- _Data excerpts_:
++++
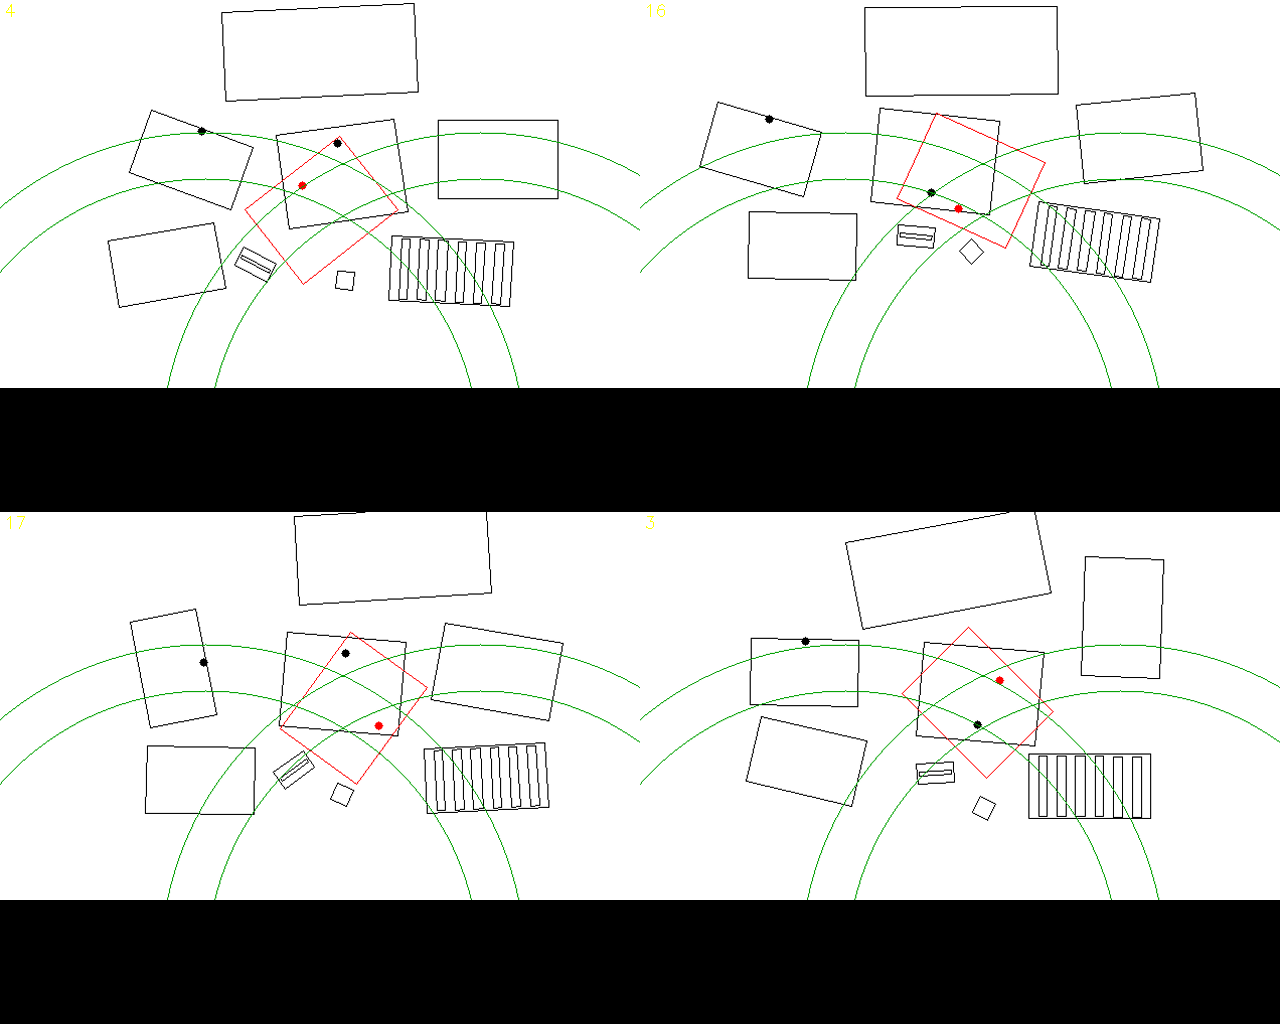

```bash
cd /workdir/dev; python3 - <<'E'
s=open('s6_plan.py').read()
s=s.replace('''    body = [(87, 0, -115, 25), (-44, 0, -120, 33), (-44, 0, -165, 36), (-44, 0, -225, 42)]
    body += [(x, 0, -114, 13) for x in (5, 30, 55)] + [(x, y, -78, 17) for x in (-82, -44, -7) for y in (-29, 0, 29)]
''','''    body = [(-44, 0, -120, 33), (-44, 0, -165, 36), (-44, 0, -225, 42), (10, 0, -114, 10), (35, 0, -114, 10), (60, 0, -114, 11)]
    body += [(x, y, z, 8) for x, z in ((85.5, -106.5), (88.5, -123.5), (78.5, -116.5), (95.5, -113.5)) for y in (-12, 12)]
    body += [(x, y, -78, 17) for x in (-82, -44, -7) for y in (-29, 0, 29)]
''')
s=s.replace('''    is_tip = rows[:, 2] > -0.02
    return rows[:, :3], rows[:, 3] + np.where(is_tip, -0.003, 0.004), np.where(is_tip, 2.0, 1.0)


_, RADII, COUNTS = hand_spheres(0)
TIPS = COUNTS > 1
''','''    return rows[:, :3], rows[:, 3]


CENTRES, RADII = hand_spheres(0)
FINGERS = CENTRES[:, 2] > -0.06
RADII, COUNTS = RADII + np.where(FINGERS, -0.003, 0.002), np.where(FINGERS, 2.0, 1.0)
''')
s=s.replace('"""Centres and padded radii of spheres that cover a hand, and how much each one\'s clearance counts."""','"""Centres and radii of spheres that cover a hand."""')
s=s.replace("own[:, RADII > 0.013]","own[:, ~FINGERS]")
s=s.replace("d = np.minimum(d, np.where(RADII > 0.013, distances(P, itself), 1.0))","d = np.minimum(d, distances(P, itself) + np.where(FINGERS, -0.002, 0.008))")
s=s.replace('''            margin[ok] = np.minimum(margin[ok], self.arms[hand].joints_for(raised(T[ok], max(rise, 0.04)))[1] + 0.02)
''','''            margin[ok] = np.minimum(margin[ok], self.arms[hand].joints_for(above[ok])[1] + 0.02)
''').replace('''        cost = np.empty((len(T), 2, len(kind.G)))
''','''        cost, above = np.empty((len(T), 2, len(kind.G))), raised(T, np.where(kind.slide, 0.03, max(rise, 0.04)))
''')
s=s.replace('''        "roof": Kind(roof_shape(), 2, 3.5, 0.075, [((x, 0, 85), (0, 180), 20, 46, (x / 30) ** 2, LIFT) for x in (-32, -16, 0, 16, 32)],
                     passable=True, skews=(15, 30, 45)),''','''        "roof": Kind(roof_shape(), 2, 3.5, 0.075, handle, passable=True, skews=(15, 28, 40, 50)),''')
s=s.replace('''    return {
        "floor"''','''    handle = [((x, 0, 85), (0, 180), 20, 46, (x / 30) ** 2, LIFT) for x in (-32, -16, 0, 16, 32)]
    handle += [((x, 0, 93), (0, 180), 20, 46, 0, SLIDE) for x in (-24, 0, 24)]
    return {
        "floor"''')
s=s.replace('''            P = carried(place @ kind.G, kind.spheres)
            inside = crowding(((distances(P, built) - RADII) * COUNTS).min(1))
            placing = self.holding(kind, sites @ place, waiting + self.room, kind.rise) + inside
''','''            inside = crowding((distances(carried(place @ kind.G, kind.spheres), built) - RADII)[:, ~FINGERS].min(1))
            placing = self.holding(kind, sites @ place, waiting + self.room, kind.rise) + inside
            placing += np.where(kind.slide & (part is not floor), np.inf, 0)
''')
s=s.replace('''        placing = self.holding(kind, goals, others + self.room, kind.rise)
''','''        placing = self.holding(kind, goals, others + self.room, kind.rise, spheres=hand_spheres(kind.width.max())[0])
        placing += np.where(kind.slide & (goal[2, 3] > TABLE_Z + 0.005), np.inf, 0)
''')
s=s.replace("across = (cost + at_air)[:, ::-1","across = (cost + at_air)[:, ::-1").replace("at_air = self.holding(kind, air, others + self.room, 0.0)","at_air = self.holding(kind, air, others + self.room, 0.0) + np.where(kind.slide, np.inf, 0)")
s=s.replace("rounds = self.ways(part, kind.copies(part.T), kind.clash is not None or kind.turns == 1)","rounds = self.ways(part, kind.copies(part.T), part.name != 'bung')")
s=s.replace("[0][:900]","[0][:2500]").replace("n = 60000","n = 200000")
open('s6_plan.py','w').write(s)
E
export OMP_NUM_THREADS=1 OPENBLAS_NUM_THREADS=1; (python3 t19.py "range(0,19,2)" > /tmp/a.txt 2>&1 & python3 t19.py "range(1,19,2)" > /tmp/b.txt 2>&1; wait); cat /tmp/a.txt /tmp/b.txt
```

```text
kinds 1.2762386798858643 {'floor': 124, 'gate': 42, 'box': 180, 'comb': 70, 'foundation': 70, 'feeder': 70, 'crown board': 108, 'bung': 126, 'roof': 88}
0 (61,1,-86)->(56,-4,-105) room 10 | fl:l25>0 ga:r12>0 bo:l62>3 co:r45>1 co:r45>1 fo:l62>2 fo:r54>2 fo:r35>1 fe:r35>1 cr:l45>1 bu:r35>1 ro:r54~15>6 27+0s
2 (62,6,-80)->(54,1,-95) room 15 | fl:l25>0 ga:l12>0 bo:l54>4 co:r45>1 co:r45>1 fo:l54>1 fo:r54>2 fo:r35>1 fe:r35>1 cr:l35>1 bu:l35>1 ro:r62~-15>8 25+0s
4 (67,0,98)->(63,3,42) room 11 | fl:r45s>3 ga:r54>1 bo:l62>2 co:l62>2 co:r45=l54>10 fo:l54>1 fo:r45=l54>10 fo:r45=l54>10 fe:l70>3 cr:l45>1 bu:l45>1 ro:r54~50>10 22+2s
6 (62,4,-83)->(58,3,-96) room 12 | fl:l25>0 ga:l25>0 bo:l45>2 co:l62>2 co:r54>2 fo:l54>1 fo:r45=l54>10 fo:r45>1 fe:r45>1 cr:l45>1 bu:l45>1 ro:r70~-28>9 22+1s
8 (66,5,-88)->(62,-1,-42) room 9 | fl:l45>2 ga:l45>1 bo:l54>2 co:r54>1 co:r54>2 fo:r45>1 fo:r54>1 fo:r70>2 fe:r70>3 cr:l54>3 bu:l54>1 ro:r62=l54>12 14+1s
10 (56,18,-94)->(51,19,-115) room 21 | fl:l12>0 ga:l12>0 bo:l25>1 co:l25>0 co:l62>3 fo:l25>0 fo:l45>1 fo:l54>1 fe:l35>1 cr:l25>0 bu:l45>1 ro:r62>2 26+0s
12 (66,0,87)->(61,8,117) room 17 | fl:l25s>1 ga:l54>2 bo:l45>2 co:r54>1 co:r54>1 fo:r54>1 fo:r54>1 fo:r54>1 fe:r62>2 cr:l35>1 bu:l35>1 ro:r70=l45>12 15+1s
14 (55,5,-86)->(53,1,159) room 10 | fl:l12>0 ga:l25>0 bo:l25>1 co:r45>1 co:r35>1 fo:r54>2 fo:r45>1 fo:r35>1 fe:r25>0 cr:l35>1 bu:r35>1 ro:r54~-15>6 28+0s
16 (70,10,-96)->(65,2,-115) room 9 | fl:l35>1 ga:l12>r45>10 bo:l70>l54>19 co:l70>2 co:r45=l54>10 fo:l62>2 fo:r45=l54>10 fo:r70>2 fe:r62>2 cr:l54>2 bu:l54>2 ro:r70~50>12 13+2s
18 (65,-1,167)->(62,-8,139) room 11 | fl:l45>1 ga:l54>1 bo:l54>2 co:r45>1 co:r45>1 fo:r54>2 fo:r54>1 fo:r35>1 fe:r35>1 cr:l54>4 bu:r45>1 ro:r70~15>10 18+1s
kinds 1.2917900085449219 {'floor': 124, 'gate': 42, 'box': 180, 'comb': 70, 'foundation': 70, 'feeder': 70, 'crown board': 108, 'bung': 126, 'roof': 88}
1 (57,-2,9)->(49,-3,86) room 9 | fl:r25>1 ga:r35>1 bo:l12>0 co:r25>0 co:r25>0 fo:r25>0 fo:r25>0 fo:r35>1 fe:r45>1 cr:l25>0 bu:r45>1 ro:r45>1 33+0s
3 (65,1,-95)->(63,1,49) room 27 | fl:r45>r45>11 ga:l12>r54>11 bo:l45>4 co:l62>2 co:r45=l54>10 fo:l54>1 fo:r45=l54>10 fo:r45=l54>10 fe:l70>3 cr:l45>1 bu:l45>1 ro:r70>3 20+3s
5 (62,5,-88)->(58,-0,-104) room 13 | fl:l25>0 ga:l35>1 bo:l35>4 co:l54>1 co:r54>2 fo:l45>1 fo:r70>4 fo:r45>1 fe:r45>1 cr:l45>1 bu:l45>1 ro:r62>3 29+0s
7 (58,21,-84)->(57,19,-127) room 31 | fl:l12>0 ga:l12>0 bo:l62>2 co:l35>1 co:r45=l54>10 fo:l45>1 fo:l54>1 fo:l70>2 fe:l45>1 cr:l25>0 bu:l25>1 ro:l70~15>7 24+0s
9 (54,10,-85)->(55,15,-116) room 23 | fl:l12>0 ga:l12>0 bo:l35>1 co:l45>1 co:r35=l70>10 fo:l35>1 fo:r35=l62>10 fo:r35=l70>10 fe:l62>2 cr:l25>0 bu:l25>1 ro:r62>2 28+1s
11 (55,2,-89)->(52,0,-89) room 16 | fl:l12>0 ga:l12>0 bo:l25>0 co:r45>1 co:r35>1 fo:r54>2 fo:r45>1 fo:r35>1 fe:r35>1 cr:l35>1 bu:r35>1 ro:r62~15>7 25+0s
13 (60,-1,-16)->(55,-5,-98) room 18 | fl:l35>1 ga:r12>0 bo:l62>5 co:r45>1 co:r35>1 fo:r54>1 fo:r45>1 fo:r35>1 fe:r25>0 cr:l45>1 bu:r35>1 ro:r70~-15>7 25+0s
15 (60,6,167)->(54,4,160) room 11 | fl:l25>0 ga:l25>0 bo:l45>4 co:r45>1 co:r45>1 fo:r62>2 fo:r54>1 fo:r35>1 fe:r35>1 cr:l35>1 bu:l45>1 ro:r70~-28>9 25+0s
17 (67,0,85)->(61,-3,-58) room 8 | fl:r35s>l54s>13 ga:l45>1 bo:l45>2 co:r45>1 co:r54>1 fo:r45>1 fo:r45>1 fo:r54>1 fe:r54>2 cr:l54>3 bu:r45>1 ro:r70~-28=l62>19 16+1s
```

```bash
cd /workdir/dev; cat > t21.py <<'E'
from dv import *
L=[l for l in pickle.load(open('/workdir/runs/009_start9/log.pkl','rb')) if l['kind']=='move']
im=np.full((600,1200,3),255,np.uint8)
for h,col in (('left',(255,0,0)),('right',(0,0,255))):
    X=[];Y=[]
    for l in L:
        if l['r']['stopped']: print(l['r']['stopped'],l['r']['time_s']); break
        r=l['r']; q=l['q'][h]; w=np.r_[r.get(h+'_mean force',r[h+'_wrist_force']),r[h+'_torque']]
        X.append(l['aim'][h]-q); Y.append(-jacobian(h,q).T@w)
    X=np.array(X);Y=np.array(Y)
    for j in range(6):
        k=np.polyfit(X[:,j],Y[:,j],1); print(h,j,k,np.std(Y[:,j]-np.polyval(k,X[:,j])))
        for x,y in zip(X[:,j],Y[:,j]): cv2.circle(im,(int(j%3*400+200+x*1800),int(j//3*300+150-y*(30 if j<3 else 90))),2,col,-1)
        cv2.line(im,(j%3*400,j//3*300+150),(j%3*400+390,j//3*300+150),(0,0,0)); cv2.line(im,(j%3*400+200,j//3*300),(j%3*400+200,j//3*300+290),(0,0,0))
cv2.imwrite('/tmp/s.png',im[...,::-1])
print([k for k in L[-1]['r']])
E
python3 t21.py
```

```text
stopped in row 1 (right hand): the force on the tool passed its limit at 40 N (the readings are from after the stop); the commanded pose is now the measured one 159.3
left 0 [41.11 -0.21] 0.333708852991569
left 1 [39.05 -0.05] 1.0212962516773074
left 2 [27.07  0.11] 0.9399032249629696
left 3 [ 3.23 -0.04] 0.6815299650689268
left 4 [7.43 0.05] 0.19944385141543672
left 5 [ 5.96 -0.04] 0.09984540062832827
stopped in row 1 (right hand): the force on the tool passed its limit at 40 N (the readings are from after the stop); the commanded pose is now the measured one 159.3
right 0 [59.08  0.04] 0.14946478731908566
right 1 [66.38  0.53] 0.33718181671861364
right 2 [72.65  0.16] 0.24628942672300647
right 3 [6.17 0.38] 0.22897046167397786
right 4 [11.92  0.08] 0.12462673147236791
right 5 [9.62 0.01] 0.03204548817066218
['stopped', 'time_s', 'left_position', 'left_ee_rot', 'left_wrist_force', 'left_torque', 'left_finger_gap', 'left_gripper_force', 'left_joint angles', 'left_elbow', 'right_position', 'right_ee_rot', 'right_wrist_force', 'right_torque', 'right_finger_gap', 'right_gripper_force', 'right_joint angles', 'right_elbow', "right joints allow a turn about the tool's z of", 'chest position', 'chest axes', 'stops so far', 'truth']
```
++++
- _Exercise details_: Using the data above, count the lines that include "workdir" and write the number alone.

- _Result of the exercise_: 3